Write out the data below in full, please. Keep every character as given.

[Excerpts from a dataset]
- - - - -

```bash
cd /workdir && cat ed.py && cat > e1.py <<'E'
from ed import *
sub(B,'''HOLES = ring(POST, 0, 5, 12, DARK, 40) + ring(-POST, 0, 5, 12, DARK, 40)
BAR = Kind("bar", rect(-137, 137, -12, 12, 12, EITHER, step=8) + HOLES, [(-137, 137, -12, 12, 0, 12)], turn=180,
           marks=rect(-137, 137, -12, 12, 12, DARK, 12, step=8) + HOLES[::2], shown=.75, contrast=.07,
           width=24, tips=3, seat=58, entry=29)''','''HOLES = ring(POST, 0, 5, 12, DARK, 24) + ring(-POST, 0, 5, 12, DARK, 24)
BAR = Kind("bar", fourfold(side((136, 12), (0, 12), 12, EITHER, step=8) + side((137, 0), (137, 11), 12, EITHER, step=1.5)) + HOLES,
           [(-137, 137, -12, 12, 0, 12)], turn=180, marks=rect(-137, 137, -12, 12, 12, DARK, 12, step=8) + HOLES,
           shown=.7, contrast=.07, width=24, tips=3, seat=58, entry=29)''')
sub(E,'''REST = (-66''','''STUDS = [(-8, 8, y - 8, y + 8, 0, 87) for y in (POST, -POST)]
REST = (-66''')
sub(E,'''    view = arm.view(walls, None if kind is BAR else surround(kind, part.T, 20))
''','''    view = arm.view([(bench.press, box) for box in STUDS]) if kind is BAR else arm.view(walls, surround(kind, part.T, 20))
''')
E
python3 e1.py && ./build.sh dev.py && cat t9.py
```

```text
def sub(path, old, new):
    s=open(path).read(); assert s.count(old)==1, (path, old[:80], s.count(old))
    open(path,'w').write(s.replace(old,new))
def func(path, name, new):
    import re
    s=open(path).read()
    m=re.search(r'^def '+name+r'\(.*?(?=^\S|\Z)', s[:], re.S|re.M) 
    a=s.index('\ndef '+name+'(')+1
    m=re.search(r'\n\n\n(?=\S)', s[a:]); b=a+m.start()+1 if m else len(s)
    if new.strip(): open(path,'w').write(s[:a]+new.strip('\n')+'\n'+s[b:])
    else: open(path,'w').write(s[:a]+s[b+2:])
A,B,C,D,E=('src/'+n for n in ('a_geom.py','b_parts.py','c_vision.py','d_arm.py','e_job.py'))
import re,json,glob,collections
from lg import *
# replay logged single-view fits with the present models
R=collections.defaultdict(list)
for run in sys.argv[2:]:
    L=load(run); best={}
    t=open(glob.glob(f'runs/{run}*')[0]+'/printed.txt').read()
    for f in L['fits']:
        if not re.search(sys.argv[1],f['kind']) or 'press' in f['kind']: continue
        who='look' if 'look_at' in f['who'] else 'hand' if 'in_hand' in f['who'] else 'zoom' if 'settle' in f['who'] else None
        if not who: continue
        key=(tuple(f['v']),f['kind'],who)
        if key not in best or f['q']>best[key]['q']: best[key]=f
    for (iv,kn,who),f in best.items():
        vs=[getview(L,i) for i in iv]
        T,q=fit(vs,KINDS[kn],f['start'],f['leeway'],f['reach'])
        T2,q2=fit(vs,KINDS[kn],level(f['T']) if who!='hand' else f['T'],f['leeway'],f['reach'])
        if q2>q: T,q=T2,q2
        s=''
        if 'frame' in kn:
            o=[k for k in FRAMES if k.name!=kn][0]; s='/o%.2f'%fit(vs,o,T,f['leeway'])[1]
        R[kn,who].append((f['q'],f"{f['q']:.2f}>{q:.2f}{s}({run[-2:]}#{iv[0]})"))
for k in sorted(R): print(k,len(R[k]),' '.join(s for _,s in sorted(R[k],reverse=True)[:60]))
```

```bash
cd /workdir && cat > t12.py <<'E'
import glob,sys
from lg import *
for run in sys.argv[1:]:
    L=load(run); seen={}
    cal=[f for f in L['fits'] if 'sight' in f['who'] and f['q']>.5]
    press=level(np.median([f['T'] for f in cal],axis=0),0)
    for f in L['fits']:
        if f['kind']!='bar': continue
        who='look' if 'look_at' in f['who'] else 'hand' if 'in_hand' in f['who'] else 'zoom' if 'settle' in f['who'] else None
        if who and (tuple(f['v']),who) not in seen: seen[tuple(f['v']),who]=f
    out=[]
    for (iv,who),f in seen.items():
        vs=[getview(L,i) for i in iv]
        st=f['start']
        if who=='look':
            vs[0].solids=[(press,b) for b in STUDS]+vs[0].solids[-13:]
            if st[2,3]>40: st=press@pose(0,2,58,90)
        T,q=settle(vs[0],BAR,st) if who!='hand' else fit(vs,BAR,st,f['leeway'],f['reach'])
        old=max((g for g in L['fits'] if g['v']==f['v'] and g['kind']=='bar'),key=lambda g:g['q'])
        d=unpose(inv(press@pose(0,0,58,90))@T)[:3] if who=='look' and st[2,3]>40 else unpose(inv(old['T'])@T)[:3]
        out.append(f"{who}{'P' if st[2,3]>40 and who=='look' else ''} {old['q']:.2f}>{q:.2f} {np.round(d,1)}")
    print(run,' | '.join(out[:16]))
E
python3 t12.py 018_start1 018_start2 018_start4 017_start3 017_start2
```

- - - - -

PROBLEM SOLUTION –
```bash
cd /workdir && cat ed.py && cat > e1.py <<'E'
from ed import *
sub(B,'''HOLES = ring(POST, 0, 5, 12, DARK, 40) + ring(-POST, 0, 5, 12, DARK, 40)
BAR = Kind("bar", rect(-137, 137, -12, 12, 12, EITHER, step=8) + HOLES, [(-137, 137, -12, 12, 0, 12)], turn=180,
           marks=rect(-137, 137, -12, 12, 12, DARK, 12, step=8) + HOLES[::2], shown=.75, contrast=.07,
           width=24, tips=3, seat=58, entry=29)''','''HOLES = ring(POST, 0, 5, 12, DARK, 24) + ring(-POST, 0, 5, 12, DARK, 24)
BAR = Kind("bar", fourfold(side((136, 12), (0, 12), 12, EITHER, step=8) + side((137, 0), (137, 11), 12, EITHER, step=1.5)) + HOLES,
           [(-137, 137, -12, 12, 0, 12)], turn=180, marks=rect(-137, 137, -12, 12, 12, DARK, 12, step=8) + HOLES,
           shown=.7, contrast=.07, width=24, tips=3, seat=58, entry=29)''')
sub(E,'''REST = (-66''','''STUDS = [(-8, 8, y - 8, y + 8, 0, 87) for y in (POST, -POST)]
REST = (-66''')
sub(E,'''    view = arm.view(walls, None if kind is BAR else surround(kind, part.T, 20))
''','''    view = arm.view([(bench.press, box) for box in STUDS]) if kind is BAR else arm.view(walls, surround(kind, part.T, 20))
''')
E
python3 e1.py && ./build.sh dev.py && cat t9.py
```

```text
def sub(path, old, new):
    s=open(path).read(); assert s.count(old)==1, (path, old[:80], s.count(old))
    open(path,'w').write(s.replace(old,new))
def func(path, name, new):
    import re
    s=open(path).read()
    m=re.search(r'^def '+name+r'\(.*?(?=^\S|\Z)', s[:], re.S|re.M) 
    a=s.index('\ndef '+name+'(')+1
    m=re.search(r'\n\n\n(?=\S)', s[a:]); b=a+m.start()+1 if m else len(s)
    if new.strip(): open(path,'w').write(s[:a]+new.strip('\n')+'\n'+s[b:])
    else: open(path,'w').write(s[:a]+s[b+2:])
A,B,C,D,E=('src/'+n for n in ('a_geom.py','b_parts.py','c_vision.py','d_arm.py','e_job.py'))
import re,json,glob,collections
from lg import *
# replay logged single-view fits with the present models
R=collections.defaultdict(list)
for run in sys.argv[2:]:
    L=load(run); best={}
    t=open(glob.glob(f'runs/{run}*')[0]+'/printed.txt').read()
    for f in L['fits']:
        if not re.search(sys.argv[1],f['kind']) or 'press' in f['kind']: continue
        who='look' if 'look_at' in f['who'] else 'hand' if 'in_hand' in f['who'] else 'zoom' if 'settle' in f['who'] else None
        if not who: continue
        key=(tuple(f['v']),f['kind'],who)
        if key not in best or f['q']>best[key]['q']: best[key]=f
    for (iv,kn,who),f in best.items():
        vs=[getview(L,i) for i in iv]
        T,q=fit(vs,KINDS[kn],f['start'],f['leeway'],f['reach'])
        T2,q2=fit(vs,KINDS[kn],level(f['T']) if who!='hand' else f['T'],f['leeway'],f['reach'])
        if q2>q: T,q=T2,q2
        s=''
        if 'frame' in kn:
            o=[k for k in FRAMES if k.name!=kn][0]; s='/o%.2f'%fit(vs,o,T,f['leeway'])[1]
        R[kn,who].append((f['q'],f"{f['q']:.2f}>{q:.2f}{s}({run[-2:]}#{iv[0]})"))
for k in sorted(R): print(k,len(R[k]),' '.join(s for _,s in sorted(R[k],reverse=True)[:60]))
```

```bash
cd /workdir && cat > t12.py <<'E'
import glob,sys
from lg import *
for run in sys.argv[1:]:
    L=load(run); seen={}
    cal=[f for f in L['fits'] if 'sight' in f['who'] and f['q']>.5]
    press=level(np.median([f['T'] for f in cal],axis=0),0)
    for f in L['fits']:
        if f['kind']!='bar': continue
        who='look' if 'look_at' in f['who'] else 'hand' if 'in_hand' in f['who'] else 'zoom' if 'settle' in f['who'] else None
        if who and (tuple(f['v']),who) not in seen: seen[tuple(f['v']),who]=f
    out=[]
    for (iv,who),f in seen.items():
        vs=[getview(L,i) for i in iv]
        st=f['start']
        if who=='look':
            vs[0].solids=[(press,b) for b in STUDS]+vs[0].solids[-13:]
            if st[2,3]>40: st=press@pose(0,2,58,90)
        T,q=settle(vs[0],BAR,st) if who!='hand' else fit(vs,BAR,st,f['leeway'],f['reach'])
        old=max((g for g in L['fits'] if g['v']==f['v'] and g['kind']=='bar'),key=lambda g:g['q'])
        d=unpose(inv(press@pose(0,0,58,90))@T)[:3] if who=='look' and st[2,3]>40 else unpose(inv(old['T'])@T)[:3]
        out.append(f"{who}{'P' if st[2,3]>40 and who=='look' else ''} {old['q']:.2f}>{q:.2f} {np.round(d,1)}")
    print(run,' | '.join(out[:16]))
E
python3 t12.py 018_start1 018_start2 018_start4 017_start3 017_start2
```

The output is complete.